We conclude that the district court did not abuse its discretion when it applied collateral estoppel from the vacated Amos judgment to resolve the liability and punitive damage issues in this case.

D. Fraud and Punitive Damages

Unocal next contends the district court’s punitive damage award based on the fraud claim was erroneous because Oregon requires an award of actual damages to support an award of punitive damages and the jury did not award the plaintiffs any actual damages on their fraud claim. We reject Unocal’s argument because the jury in this case did award economic damages to each of the plaintiffs. This award supports the district court’s punitive damage award.

E. Due Process and Punitive Damages

Unocal argues the award of punitive damages violated due process because the Amos judgment and the judgment in this case imposed successive awards of punitive damages on Unocal, punishing it twice for the same conduct.

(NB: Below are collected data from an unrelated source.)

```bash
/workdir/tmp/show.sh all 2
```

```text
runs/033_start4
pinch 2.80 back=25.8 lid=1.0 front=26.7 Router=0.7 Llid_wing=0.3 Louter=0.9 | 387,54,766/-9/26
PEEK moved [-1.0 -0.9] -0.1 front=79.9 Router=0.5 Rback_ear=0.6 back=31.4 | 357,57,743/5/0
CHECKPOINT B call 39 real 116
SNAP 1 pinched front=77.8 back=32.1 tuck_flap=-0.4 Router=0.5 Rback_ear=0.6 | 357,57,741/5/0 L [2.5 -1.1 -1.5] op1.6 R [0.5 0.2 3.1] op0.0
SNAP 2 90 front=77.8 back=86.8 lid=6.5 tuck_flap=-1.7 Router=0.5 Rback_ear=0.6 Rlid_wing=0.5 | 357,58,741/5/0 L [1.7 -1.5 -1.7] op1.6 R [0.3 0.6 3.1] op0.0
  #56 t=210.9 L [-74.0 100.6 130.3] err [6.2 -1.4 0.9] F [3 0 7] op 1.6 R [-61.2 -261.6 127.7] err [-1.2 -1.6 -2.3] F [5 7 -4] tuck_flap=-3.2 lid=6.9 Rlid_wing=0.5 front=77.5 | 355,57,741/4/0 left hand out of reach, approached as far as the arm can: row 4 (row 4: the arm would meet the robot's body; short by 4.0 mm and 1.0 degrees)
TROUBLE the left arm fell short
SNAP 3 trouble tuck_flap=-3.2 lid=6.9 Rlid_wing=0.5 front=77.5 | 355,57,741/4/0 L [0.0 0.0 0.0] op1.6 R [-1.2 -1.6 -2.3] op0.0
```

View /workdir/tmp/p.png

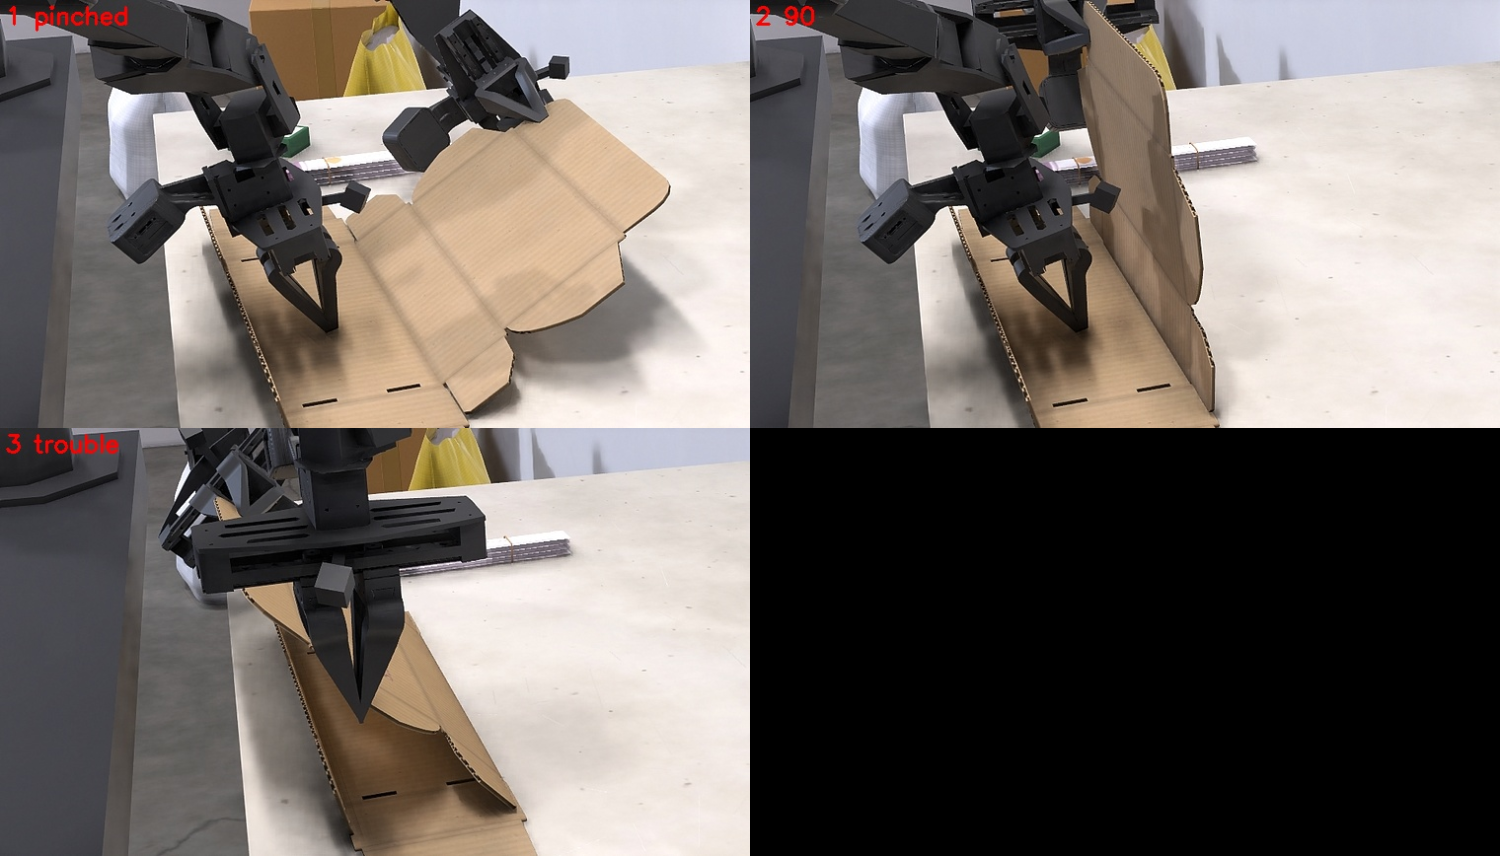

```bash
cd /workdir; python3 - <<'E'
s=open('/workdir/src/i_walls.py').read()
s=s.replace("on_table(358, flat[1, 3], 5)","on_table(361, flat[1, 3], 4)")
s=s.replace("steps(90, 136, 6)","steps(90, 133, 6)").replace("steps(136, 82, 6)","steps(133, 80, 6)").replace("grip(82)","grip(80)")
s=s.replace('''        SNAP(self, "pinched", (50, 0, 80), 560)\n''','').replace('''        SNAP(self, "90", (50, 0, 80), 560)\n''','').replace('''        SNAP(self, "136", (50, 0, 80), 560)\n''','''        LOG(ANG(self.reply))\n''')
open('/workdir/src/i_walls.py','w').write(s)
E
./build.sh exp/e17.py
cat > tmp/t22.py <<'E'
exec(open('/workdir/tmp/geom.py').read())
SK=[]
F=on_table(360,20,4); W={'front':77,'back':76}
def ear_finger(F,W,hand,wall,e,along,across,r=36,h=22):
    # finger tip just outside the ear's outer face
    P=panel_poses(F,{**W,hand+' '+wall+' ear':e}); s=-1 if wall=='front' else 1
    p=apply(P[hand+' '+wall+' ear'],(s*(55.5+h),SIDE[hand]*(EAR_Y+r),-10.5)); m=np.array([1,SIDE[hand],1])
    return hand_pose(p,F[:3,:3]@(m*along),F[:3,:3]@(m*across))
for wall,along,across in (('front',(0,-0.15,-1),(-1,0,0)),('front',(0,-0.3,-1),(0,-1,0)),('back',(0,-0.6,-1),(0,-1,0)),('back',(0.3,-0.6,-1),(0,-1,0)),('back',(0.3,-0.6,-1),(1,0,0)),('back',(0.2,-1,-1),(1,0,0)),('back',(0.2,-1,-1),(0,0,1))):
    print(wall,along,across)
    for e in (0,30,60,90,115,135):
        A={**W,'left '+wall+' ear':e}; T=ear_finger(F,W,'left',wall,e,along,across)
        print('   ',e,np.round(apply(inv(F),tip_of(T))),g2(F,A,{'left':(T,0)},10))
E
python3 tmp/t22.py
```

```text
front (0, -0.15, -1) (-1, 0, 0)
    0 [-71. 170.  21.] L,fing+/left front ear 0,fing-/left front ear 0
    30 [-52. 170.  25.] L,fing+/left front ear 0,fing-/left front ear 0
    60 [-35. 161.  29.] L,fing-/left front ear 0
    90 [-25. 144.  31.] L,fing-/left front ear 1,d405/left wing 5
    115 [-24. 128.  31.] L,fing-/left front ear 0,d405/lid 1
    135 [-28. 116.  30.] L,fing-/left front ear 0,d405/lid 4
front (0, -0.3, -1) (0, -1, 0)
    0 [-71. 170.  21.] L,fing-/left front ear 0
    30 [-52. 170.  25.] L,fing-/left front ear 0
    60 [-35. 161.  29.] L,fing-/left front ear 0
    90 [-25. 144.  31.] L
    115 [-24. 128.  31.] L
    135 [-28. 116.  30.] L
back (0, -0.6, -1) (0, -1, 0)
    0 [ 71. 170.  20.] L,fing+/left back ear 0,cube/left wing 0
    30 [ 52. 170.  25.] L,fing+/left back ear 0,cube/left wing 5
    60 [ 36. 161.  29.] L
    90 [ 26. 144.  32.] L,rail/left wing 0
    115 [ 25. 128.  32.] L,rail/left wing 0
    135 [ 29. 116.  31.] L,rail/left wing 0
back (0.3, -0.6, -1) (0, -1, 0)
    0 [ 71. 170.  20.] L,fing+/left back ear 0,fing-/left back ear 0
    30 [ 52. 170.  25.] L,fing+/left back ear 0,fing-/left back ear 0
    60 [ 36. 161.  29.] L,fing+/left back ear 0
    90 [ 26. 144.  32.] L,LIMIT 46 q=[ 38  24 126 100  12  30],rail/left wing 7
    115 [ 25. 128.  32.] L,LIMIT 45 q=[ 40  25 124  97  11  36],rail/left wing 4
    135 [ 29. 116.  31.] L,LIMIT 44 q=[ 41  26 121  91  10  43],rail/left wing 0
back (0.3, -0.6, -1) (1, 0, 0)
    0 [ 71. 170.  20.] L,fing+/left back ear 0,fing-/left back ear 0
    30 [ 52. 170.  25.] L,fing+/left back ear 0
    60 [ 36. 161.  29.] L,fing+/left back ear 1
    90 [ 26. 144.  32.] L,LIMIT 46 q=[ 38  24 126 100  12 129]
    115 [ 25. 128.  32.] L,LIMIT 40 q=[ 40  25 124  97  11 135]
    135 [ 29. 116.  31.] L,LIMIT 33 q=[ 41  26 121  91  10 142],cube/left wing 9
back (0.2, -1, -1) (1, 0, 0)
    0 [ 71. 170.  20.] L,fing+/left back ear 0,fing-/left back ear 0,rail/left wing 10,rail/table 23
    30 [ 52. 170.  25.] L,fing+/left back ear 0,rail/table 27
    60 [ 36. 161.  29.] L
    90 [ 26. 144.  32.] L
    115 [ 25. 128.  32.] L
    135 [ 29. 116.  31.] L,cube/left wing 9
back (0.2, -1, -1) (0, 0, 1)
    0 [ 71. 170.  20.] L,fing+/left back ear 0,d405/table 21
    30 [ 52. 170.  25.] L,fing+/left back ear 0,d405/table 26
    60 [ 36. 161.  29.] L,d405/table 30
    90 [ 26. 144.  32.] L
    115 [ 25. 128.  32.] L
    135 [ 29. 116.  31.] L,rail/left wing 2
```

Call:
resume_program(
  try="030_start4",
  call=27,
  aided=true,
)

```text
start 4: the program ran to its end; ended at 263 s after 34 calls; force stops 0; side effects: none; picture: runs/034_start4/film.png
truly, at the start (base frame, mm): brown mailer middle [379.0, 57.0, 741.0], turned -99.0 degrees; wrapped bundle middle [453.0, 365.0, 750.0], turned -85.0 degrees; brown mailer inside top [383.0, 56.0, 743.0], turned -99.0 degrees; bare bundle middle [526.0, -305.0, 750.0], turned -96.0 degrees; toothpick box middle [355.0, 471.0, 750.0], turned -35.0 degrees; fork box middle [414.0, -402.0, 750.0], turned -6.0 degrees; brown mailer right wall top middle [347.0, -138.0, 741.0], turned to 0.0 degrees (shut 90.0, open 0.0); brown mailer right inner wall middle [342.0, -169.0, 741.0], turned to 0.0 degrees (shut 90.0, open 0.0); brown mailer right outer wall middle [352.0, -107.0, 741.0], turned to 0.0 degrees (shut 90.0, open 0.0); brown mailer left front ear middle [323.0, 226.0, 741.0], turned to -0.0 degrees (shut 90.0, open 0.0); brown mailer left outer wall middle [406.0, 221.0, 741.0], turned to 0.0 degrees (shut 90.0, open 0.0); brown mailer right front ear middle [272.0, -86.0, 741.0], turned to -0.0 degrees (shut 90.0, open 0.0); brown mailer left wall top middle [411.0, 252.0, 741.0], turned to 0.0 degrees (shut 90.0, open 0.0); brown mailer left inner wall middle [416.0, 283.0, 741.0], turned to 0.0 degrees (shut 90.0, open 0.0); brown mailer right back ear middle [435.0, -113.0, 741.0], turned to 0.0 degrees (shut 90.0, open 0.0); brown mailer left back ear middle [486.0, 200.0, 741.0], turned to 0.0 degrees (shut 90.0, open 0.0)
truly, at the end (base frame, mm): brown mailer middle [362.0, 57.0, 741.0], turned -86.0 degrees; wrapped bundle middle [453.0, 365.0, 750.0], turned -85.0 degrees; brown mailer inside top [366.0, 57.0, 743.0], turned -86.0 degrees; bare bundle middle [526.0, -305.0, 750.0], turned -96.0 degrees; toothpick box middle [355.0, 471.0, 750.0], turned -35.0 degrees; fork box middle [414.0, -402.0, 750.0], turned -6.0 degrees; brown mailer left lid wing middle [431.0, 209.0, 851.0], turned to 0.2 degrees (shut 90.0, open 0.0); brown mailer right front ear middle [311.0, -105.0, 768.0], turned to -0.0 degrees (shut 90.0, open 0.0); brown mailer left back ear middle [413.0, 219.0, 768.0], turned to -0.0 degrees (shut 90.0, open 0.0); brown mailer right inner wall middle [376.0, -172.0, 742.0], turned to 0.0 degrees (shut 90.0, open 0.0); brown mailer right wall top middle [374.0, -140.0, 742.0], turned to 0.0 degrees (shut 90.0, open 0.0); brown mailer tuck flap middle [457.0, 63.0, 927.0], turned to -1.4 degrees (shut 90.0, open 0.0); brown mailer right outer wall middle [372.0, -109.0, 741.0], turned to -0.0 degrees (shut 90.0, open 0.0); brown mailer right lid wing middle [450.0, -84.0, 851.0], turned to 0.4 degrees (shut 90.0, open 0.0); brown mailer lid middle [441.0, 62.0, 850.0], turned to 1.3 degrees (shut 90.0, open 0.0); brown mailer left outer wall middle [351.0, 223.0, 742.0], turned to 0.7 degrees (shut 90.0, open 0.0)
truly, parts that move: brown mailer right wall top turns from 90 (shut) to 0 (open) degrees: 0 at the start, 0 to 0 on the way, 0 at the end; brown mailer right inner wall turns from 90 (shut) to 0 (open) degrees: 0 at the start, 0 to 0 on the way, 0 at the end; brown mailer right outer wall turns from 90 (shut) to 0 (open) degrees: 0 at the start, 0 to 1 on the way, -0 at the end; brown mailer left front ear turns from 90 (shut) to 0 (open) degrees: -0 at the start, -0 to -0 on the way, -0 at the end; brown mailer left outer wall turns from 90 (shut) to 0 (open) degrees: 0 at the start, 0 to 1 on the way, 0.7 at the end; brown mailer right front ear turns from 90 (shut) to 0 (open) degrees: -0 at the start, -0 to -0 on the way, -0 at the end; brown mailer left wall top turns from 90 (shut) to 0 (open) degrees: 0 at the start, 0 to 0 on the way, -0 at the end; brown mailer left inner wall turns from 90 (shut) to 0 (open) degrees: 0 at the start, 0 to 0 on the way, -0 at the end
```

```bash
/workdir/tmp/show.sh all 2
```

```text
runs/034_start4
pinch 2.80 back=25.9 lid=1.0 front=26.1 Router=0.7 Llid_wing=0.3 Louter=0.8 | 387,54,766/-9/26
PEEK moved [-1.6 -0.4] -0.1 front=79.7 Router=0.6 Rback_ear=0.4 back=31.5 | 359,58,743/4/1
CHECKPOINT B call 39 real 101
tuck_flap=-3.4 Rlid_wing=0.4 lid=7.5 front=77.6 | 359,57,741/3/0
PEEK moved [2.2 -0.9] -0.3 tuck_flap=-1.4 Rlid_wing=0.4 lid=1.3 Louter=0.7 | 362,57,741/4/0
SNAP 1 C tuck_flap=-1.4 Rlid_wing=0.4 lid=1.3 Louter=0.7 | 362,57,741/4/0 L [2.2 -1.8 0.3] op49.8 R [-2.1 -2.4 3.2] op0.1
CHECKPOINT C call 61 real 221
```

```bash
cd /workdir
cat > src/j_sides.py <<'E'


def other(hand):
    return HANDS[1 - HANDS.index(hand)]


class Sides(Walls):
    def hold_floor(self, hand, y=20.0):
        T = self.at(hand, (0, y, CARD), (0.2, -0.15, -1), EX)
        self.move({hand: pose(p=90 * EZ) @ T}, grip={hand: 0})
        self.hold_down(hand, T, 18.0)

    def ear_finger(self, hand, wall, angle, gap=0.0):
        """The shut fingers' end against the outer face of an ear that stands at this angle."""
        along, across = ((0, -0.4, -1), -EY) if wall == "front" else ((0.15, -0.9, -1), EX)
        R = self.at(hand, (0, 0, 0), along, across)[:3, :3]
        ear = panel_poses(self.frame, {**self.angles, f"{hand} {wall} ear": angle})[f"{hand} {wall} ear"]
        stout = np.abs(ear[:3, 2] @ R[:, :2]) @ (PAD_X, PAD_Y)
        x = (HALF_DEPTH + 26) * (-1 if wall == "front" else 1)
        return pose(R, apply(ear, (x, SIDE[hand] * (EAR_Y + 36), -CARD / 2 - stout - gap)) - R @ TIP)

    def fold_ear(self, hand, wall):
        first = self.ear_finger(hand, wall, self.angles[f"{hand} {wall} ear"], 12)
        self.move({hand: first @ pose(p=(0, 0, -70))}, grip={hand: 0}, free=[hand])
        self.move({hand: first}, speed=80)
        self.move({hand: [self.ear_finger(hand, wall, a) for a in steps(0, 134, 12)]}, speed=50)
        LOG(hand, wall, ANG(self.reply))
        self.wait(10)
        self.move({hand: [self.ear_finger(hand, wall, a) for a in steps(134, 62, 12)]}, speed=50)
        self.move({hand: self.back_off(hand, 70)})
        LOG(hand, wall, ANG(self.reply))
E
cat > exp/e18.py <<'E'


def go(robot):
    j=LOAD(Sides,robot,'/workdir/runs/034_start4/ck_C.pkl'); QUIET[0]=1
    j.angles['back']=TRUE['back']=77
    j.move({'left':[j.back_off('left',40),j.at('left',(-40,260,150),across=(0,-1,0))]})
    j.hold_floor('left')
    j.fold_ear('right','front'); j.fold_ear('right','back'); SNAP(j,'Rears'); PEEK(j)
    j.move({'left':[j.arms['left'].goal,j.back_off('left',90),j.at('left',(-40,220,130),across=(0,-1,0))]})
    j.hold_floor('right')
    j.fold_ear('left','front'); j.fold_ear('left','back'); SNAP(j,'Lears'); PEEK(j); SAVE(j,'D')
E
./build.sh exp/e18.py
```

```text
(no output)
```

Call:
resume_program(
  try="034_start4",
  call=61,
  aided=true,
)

We reject this argument. It proceeds from a false premise. Although a jury awarded punitive damages in the Amos case, the judgment in that case was appealed and the case was settled. Whether the settlement included the payment of any punitive damages is a matter of conjecture. The only punitive damage sum for which Unocal is liable according to the record before us is the punitive damage award in this case.

CONCLUSION

We affirm the district court’s determination that offensive collateral estoppel was available for application in the present case based upon the vacated Amos judgment. We also affirm the district court’s application of collateral estoppel to establish Unocal’s liability and to fix the amount of punitive damages.

AFFIRMED.

. In its brief in support of vacatur, Unocal indicated its concern with Chemetron Corp. v. Business Funds, Inc., 682 F.2d 1149 (5th Cir.1982), vacated and remanded on other grounds, 460 U.S. 1007, 103 S.Ct. 1245, 75 L.Ed.2d 476 (1983), and with the possible preclusive effect of the Amos judgment if vacated. In Chemetron, the Fifth Circuit held that issue preclusion based on facts found in an earlier case could apply in a subsequent case even though the trial court's written findings of fact in the earlier case had been withdrawn as a condition of settlement prior to entry of judgment. Id. at 1187-92. Neither party, however, called Judge Panner's attention to Ringsby, nor suggested a condition of their settlement was that the court determine the judgment would not have preclusive effect.

. Offensive collateral estoppel arises when "the plaintiff seeks to foreclose the defendant from litigating an issue the defendant has previously litigated unsuccessfully in an action with another party.” Parklane Hosiery, 439 U.S. 322, 326 n. 4, 99 S.Ct. 645, 649 n. 4, 58 L.Ed.2d 552 (1979).